On Kevin Hart: “In 15 years in Hollywood, no one in Hollywood has a memory of a sold-out Kevin Hart show, there being a line for him, ever getting a standing ovation at any comedy club. He already had his deals when he got here. Have we heard of a comedian that came to L.A., and in his first year in L.A., he had his own sitcom on network television and had his own film called Soul Plane that he was leading? No. We’ve never heard of that before that person or since that person. What do you think a plant is? Maybe people don’t understand the definitions of these words. He just did his documentary with Chris Rock, where he shows you that his whole upbringing in comedy was on the East Coast. So how, simultaneously, was he here in Los Angeles doing the same thing? It didn’t happen.

For a five-year period, every single movie that Kevin Hart did was a movie that had been on my desk. All I had said was ‘Can we take some of this Stepin Fetchit shit out and then I can do it? It don’t need to be overtly homosexual ’cause I’m not homosexual. It doesn’t need that to be funny, right?’ And me saying that and them going, ‘Oh yeah, no problem,’ and then going to give it to this other guy and having him doing it just like it was and acting like I’m a bad person ’cause I keep standing on my standard.

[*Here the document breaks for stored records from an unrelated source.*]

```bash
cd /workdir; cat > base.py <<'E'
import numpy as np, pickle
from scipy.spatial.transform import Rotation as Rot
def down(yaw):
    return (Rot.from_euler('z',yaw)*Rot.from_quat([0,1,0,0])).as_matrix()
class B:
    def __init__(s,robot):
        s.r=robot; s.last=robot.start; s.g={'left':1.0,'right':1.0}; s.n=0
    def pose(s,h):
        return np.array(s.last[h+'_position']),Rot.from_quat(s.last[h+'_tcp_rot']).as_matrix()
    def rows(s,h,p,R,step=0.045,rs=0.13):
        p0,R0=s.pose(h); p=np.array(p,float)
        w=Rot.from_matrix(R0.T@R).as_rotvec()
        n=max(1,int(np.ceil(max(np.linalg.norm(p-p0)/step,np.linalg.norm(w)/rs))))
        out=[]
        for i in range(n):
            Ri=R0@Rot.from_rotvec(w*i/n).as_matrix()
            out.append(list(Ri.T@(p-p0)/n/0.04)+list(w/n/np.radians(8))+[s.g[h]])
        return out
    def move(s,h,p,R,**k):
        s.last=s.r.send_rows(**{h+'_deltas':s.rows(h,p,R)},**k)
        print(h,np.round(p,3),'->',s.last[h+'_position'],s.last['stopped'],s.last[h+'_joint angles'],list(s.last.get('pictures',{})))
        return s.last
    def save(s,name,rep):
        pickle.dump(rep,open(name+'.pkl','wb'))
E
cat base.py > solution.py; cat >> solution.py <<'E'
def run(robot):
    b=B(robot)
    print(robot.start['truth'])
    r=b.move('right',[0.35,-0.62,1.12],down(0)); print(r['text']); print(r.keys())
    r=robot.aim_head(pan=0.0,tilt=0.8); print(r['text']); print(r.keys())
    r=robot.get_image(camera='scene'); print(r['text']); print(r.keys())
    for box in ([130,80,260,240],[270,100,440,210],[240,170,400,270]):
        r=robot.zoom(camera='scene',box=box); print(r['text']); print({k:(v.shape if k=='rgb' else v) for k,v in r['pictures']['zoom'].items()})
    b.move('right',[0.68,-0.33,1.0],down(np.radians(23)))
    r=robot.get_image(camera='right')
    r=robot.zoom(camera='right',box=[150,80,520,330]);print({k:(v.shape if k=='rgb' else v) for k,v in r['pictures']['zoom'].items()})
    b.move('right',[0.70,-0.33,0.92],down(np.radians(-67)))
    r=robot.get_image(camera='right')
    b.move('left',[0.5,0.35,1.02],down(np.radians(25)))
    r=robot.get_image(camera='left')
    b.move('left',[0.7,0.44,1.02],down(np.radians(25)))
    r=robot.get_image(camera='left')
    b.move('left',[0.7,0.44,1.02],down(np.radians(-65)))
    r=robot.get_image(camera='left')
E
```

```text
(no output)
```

They tell you there’s no gatekeepers, but we keep seeing the same person open the gate. Didn’t Kevin let Tiffany [Haddish] in? … What do you mean ain’t no gatekeepers? There’s a hundred gates out here. Every one I seen got a keeper.” (On January 4, Hart responded to Williams on Twitter in a post promoting his upcoming Netflix movie Lift. “Gotta get that anger up outcha champ,” he wrote. “It’s honestly sad.”)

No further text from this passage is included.